By Tony Dewhurst.

AMERICAN singer Jackson Browne was chasing the sixties dream when he arrived in New York with a handful of dollars in his pocket and landed a job playing guitar with the legendary Nico.

Suddenly he was an avid observer to the world of The Velvet Underground, and their life, times and music.

On his remarkable new album, Standing in the Breach, Browne revisits a song he wrote during the gentle groove of yesteryear, The Birds of St Marks, the album’s first single, and a portrait of Nico that he composed as he was leaving the Big Apple to find worldwide fame.

“There’s something about playing a song 20,40 years after you wrote it that is kind of exhilarating,” Browne told The Guide.

“I wrote that ballad when I was 18. It’s really like opening a book in the middle, looking back at a time that was captured then, like a picture from an earlier era in my life.

“My favourite thing is writing a song that really says how I feel, what I believe in, like Running on Empty.

“I always had this dream to write songs and perform, even at five or six when my father would play me Louis Armstrong, Ella Fizgerald and Django Reinhardt on the gramophone.”

It was Browne’s teenage years in New York that coloured his life, though.

“Having that access to those legends - Lou Reed and John Cale - was an astonishing experience for somebody so young, and the work with Nico was just a fluke.”

Always one to tell it how it is, Browne intelligently holds up a mirror to a divided America and his ability to write powerful songs with a strong message has not diminished with time.

“The divisions in America are very deep and very real,” he adds.

“And I mean in religion, culture and taste.

“Barack Obama hasn’t been able to be the champion America had hoped for.

“We need a slogan of hope, fairness and justice because there is so much inequality in the country.”

Browne recalls playing in front of a million people in New York’s Central Park at the height of the cold war in 1982.

“They called it Peace Sunday,” he said.

“I sang with Bruce Springsteen – and Orson Welles spoke direct to the President Reagan from the same stage.
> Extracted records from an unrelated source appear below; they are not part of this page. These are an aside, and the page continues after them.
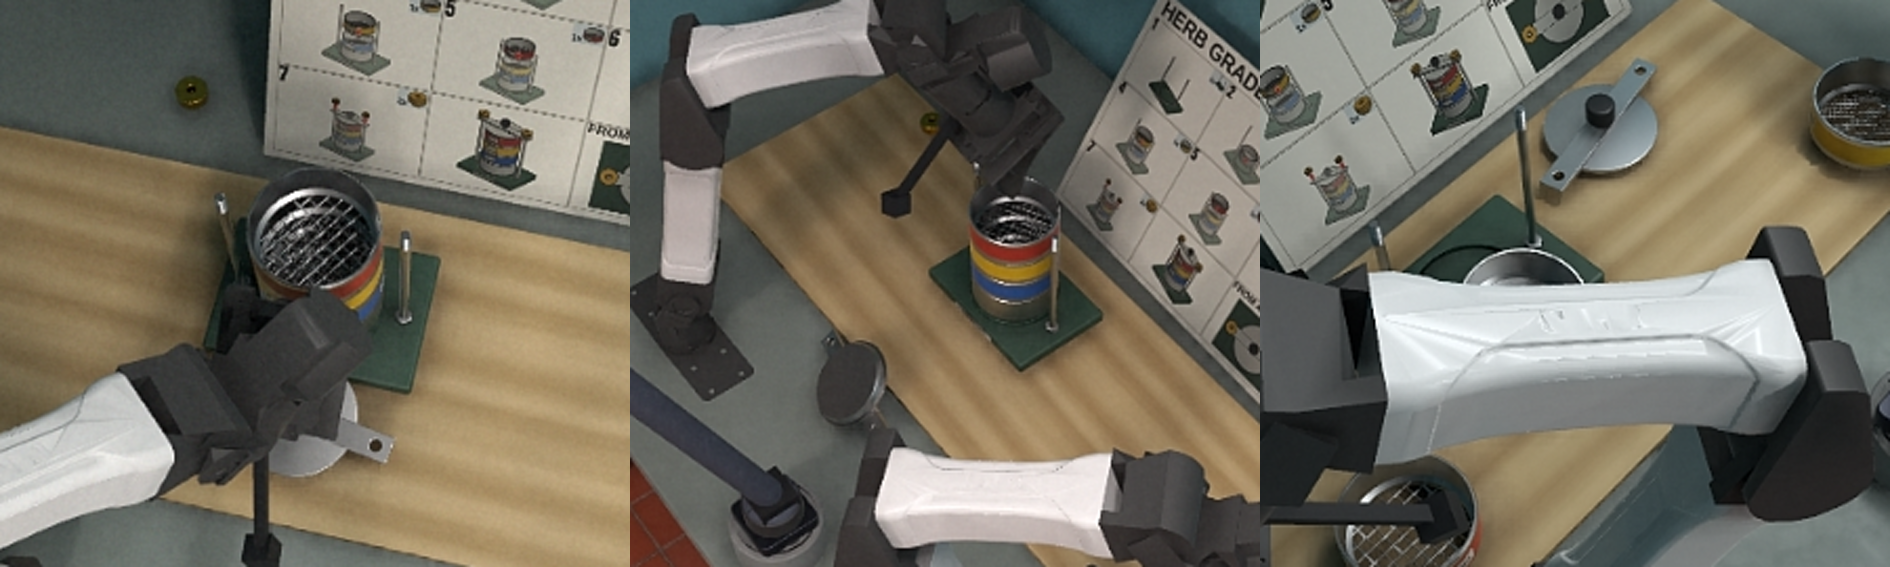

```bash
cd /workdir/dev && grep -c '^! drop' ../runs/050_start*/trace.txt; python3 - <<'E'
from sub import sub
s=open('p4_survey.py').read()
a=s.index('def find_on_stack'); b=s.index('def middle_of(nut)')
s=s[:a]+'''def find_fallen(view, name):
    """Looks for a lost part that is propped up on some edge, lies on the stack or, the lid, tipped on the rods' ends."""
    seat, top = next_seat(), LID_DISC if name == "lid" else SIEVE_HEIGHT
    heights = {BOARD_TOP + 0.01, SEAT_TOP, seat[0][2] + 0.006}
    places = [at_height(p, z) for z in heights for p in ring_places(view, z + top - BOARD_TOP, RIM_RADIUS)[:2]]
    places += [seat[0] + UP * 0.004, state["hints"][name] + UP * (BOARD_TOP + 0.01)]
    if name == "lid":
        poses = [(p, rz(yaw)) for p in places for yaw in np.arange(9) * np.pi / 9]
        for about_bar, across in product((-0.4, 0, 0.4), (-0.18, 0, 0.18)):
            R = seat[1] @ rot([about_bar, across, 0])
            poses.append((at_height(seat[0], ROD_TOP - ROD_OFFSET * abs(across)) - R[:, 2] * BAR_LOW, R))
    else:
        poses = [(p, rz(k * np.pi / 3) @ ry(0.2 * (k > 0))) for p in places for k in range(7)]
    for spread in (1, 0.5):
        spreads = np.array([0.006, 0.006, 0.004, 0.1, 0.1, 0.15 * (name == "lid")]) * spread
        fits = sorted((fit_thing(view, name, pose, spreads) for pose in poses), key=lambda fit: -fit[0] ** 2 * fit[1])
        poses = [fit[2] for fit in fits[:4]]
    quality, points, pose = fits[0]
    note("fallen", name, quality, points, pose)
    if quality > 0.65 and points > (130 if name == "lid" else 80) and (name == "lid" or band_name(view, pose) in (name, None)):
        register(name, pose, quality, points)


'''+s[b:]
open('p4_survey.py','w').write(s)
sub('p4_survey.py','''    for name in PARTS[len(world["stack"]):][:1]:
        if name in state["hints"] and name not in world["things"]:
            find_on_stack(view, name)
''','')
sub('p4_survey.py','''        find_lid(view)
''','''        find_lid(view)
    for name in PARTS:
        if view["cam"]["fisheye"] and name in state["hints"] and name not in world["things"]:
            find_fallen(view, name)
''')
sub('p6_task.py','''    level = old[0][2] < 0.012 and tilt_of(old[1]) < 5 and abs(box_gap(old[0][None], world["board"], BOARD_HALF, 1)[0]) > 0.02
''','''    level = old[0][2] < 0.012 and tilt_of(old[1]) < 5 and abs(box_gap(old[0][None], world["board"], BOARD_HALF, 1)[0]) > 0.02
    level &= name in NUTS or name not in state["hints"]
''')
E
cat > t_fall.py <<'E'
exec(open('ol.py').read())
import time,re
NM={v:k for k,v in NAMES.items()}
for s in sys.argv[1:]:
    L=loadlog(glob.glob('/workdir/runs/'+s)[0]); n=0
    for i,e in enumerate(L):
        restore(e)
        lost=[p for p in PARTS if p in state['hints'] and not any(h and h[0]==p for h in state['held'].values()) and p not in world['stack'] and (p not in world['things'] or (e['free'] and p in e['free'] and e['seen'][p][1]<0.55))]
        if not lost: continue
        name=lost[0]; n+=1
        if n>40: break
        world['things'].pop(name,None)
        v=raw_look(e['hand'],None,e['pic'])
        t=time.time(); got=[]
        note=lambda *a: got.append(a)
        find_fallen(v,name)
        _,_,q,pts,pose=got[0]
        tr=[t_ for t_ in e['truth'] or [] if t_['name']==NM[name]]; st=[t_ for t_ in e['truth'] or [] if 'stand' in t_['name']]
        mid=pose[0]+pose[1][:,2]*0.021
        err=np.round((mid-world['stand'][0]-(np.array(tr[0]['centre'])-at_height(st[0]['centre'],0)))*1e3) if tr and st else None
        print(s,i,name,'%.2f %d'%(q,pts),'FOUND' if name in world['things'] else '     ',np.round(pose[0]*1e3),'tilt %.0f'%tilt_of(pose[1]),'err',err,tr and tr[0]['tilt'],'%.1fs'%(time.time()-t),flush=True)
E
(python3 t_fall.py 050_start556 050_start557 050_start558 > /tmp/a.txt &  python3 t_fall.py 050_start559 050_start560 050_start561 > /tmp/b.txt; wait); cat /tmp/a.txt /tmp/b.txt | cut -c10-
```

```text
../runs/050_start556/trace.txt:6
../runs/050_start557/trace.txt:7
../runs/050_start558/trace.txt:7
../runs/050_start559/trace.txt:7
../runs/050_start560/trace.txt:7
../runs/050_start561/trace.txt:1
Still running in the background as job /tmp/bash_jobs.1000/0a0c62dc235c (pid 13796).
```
“That was an amazing thing to do, but people are beginning to protest again.

“Look at what’s happening in Hong Kong, they want democracy.”

Browne’s songwriting skills earned him the attention of many popular artists of the 60s and 70s, most notably Joan Baez and The Byrds.

But even with the success he has enjoyed, Browne has a restless musical spirit that is still on a never ending journey to connect with listeners through words and music.

“When I began to write songs I wasn’t a political person – it didn’t really influence my work until later on.

“My new album has infused me with joy, though.

“Music has been a lifelong pursuit for me, and you do it because it is your deep passion.”

An evening with Jackson Browne, Manchester Bridgewater Hall, November 18.